There’s another aspect that complicates local officials’ hunt for illegal vacation apartments. Most holiday rentals these days are only listed on the Internet. With a few clicks on Airbnb and other sites, you can peer into the living rooms of “elegant apartments in the Prenzlauer Berg district” or a bathroom in a “comfy studio in Kreuzberg.” Renters almost never provide the exact address of an apartment.

Furthermore, under current rules, Krüger and Schmidt are allowed to search sites such as Airbnb, but they are prohibited from using them to conduct sting operations. Germany’s data privacy law bans them from conducting any form of undercover research.

‘Needle in the Haystack’

“As things now stand,” says Stephan von Dassel, “we’re looking for the needle in the haystack.” Dassel is the district councilor for Berlin-Mitte and is responsible for the implementation of the vacation apartment ban. He is sitting in his office in the third story of city hall, a man with square glasses and sharp ears, who almost sinks into his desk chair. Dassel would like to have software programmed that would put together an address from the clues that a vacation-rental ad leaves behind online. He claims it would be simple from a technical standpoint.

But he will most likely not be able to implement his plan. Berlin’s privacy commissioner considers the use of a computer program like the one Dassel suggests as only being permissible if there is “initial suspicion” — meaning, if the district authority already suspects that illegal vacation-apartments exist in a street.

If the software doesn’t work out, Dassel says, then he only sees one other solution: that a hacker offers him a CD with the addresses of all of the vacation homes in Mitte. “I don’t know if I would be allowed to buy it,” he says, “but I would do it.” The allusion is to a recent wave of CDs and DVDs sold by sources within Swiss and Luxembourg banks to German government authorities for significant sums of money in exchange for data that has helped them identify tax evaders.

It’s now a steel blue morning two weeks after the first failed attempt. Julia Krüger drags herself across the street in a different part of the Mitte district; she has a cold and would rather be sitting in the office. Diana Schmidt is holding a cigarette in her left hand, and, in her right, a piece of paper that might be their key to success today. The women have by chance managed to find an advertisement online that shows the address of a vacation rental.

It is supposedly on the ground floor of a pre-war building in a well-to-do area — nice furniture, 90 square meters, space for six people, according to the ad. It costs as much as €216 per day.

Another Let Down

The blinds are down, and nobody reacts to Krüger’s ringing. The sign with the name on it is nondescript.

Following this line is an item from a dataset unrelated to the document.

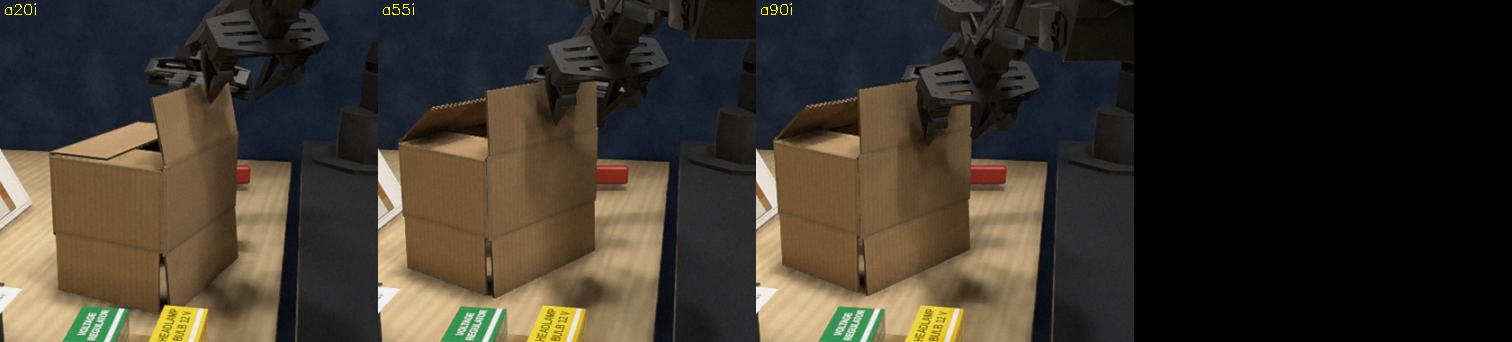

Krüger presses on a random buzzer. “Mitte district office. Misusage. Please open the building door,” she calls into the intercom system, when a neighbor answers. Even though most Berliners are in favor of the ban, they are occasionally called names, Krüger says, like Stasi-spy, or they are taken for con artists. People are also sometimes angered by the fact that, according to the law, the women may enter a suspected vacation rental without a search warrant. Dassel, however, thinks it’s unlikely that this right would stand up before the court, if a renter refused them entry.A retired couple in a bathrobe let Krüger and Schmidt into the building and then welcomes them into their home. “I need to sit down, I have unbearable pain,” the man says, by way of greeting, and then slumps onto a stool in the hallway. Then he starts his monologue. He has never encountered any tourists, he claims, “and I know everything that happens in the building.” The man talks and talks, and Julia Krüger rolls her eyes. At some point, his wife interrupts: “To be brief, we don’t know anything.”

Because an online ad is not considered sufficient proof, the case goes into the “hold file.” Krüger and Schmidt don’t have any option except to return another time. And to hope that a tourist opens the door.